Re: Can't sleep less than 20 ms

Steve Underwood (steveu@netpage.com.hk)
Mon, 05 Jul 1999 14:40:14 +0000


Johan Myréen wrote:

> Harald Koenig wrote:
>
> > > I hate to cite it, but people should read the manpage before they
> > > implement something. The manpage of select is quite clear about what the

Yes, and some people think before they write. This is not a real time system.
There are _no_ upper bounds on _any_ execution times. Scheduling is totally
"best efforts" based.

> > > timeout means:
> > >
> > > "timeout is an upper bound on the amount of time elapsed
> > > before select returns."
> > >
> > > Thus select should return *before* timeout expires. Well, it doesn't

The wording is sloppy. About 2 seconds thinking should tell you the time-out is
actually the upper bound on _waiting_ for some I/O. The actual point of return
could be any time later, depending on how busy the machine is.

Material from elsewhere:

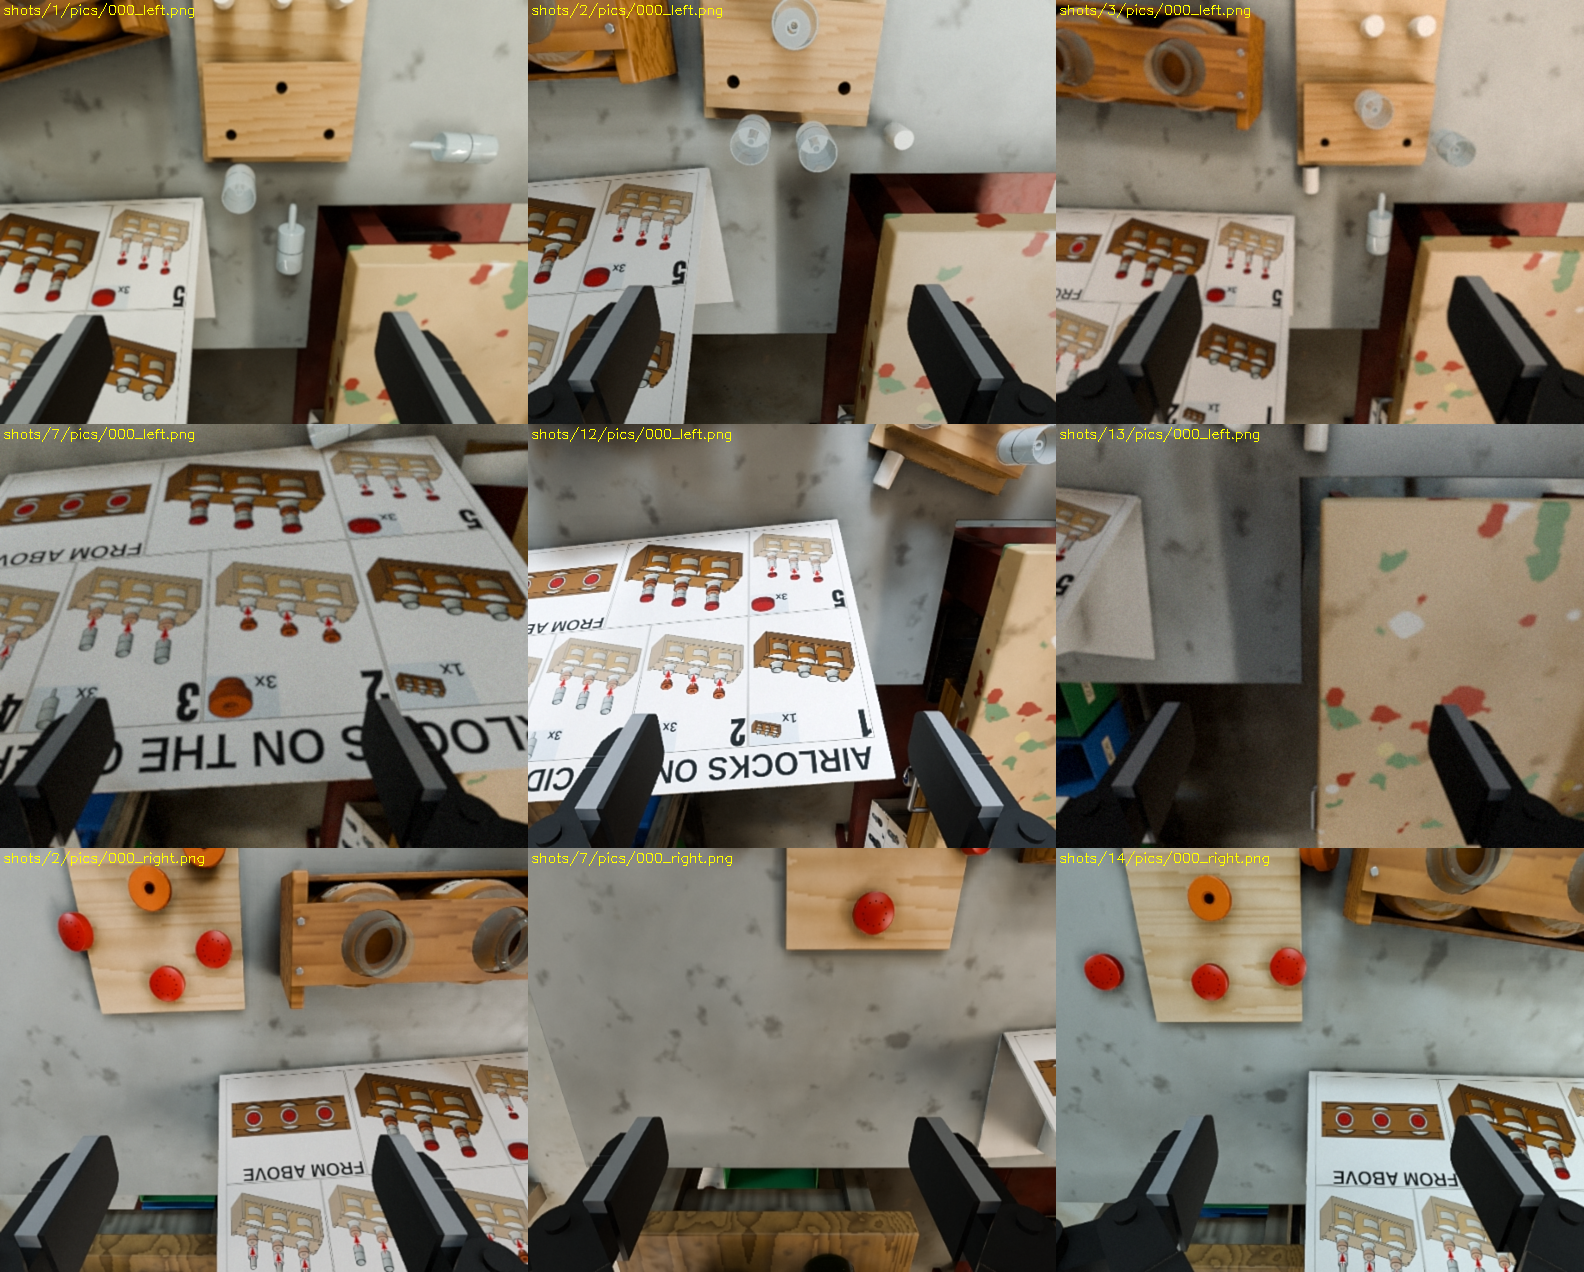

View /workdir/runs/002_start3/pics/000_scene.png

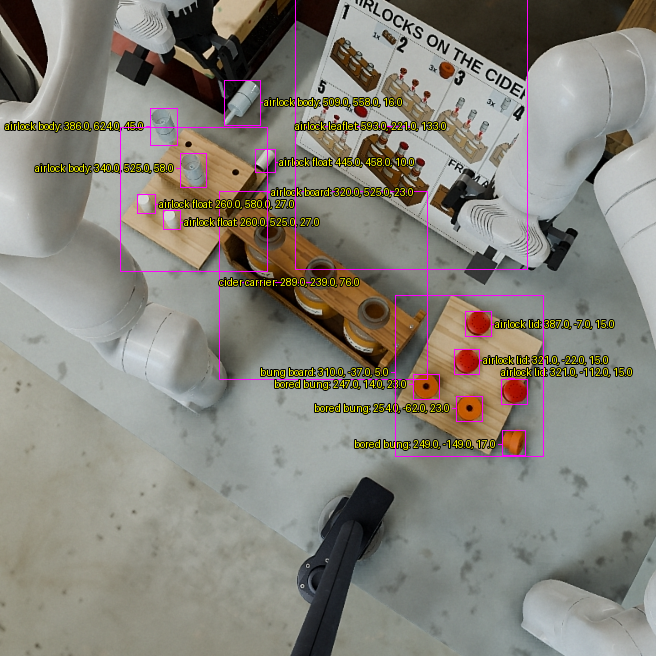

> > sorry, but this way of reading makes no sense! in your reading it would
> > be perfectly fine if select would return immediately, and it would be wrong
> > if returning some usec after timeout.
>
> I think the manual page wording makes perfect sense. The kernel is serving
> the application, and it is in the interest of the application to get a
> guarantee on the upper bound of the timeout. It is of course in the
> interest of the _kernel_, whose task is to sensibly allocate the host's
> resources to all processes, to make the timeout as long as possible (but
> within bounds of the requested timeout.)

Garbage. Think for 2 more seconds. There is no upper bound on the workload you
can put on this machine, and the processes are fighting equally for resources
(even nice doesn't change that very much). It doesn't even have any pseudo
real-time features. To achieve what you want for arbitrary processes would
require an infinitely fast machine. It ridiculous.

> If we make 'timeout' the lower bound, then by the same logic it would be
> perfectly fine for a conforming select to never return.